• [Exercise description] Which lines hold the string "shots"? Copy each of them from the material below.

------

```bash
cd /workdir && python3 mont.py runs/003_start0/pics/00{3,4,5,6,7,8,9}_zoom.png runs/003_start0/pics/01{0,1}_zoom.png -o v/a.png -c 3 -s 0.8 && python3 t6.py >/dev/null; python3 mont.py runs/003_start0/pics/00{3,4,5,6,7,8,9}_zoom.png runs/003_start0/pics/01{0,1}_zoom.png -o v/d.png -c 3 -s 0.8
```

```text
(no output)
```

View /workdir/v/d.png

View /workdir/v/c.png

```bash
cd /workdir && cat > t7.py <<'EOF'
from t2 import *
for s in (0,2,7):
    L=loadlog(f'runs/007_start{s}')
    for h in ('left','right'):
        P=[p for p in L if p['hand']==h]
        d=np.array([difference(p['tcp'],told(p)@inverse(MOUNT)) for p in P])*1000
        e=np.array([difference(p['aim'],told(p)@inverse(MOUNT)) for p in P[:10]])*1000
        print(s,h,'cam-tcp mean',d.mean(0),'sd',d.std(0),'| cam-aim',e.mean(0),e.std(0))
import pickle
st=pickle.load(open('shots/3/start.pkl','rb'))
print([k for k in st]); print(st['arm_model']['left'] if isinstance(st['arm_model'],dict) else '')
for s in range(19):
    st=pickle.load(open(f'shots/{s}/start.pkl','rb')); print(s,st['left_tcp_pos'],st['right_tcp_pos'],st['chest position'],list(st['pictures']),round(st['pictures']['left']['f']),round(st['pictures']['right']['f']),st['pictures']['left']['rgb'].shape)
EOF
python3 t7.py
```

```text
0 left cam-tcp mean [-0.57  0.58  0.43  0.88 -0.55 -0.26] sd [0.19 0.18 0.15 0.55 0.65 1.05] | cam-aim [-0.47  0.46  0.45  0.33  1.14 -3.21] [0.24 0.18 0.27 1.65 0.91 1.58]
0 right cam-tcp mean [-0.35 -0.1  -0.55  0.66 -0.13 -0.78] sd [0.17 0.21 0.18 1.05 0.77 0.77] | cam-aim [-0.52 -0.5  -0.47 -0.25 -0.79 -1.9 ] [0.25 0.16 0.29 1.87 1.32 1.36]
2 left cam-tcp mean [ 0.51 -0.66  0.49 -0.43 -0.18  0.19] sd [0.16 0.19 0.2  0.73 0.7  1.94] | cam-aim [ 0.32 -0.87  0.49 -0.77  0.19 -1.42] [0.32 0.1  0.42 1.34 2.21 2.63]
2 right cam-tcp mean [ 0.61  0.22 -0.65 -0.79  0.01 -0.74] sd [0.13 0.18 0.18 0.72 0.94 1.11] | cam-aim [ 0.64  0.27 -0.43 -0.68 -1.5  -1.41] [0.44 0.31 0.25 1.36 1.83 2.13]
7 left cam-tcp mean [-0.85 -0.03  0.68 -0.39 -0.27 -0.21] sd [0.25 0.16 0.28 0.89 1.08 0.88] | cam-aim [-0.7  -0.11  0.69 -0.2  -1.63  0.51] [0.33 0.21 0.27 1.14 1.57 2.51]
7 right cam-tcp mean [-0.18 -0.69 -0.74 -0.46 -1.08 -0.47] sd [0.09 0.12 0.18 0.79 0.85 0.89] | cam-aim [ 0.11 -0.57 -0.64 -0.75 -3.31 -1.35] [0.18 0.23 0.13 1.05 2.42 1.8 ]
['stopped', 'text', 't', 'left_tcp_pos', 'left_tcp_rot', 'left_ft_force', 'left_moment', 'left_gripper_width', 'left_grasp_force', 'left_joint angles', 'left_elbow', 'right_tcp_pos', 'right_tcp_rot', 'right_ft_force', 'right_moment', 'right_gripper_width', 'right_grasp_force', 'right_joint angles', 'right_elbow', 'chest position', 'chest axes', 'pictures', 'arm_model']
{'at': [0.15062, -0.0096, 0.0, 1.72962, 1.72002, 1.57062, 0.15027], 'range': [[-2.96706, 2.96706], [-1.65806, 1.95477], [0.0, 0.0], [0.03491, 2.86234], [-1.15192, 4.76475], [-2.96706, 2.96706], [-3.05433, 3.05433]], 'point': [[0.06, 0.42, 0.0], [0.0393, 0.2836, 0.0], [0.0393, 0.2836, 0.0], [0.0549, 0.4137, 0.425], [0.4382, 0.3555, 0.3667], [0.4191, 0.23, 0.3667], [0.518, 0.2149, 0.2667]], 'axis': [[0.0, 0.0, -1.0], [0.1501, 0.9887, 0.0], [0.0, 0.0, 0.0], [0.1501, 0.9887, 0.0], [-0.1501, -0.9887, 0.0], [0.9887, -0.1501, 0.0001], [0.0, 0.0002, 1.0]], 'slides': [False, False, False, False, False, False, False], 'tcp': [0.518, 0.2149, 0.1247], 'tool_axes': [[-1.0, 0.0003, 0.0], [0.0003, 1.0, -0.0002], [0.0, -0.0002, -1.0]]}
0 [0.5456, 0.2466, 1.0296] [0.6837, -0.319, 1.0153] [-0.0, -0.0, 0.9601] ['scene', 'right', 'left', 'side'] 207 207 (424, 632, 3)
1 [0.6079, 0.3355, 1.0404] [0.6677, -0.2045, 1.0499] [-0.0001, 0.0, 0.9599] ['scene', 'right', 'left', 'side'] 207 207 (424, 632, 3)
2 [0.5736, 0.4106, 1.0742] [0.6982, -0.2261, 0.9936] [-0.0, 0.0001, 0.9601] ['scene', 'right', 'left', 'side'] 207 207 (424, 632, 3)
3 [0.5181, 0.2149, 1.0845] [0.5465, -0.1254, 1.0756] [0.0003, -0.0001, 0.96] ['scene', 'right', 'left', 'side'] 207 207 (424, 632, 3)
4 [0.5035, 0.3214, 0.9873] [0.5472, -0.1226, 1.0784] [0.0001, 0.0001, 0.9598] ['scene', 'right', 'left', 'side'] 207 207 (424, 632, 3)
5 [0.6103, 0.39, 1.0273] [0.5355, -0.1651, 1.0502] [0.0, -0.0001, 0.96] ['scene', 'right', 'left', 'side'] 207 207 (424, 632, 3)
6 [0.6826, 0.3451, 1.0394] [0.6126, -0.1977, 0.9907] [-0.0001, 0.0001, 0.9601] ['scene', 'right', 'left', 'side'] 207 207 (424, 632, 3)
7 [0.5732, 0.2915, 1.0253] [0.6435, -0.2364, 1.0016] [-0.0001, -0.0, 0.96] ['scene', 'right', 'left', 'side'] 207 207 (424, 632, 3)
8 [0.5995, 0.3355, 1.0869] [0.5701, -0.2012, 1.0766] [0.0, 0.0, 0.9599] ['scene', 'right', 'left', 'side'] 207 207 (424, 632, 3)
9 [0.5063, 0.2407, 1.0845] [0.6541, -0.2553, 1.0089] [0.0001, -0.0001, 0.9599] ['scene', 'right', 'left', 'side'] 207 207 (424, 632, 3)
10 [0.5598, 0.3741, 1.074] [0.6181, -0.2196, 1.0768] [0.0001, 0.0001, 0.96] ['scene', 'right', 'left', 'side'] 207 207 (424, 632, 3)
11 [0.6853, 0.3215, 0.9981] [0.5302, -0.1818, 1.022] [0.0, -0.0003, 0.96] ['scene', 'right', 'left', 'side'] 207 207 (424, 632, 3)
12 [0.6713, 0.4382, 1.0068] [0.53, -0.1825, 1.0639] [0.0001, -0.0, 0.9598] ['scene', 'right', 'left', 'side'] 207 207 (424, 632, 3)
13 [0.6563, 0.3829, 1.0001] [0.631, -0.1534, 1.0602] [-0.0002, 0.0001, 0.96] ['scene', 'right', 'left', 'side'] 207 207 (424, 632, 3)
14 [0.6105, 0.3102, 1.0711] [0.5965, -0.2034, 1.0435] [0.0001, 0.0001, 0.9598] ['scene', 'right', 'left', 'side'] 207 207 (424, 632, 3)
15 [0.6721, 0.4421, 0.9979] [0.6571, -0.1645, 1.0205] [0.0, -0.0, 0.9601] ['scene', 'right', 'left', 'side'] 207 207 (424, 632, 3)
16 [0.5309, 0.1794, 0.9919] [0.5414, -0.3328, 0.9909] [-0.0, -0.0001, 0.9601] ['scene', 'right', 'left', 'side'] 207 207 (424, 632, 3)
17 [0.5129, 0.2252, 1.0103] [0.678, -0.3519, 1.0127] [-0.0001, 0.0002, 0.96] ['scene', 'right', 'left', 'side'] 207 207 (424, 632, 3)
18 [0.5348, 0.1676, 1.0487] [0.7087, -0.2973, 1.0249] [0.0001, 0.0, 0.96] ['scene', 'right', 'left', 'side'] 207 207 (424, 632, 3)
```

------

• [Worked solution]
st=pickle.load(open('shots/3/start.pkl','rb'))
    st=pickle.load(open(f'shots/{s}/start.pkl','rb')); print(s,st['left_tcp_pos'],st['right_tcp_pos'],st['chest position'],list(st['pictures']),round(st['pictures']['left']['f']),round(st['pictures']['right']['f']),st['pictures']['left']['rgb'].shape)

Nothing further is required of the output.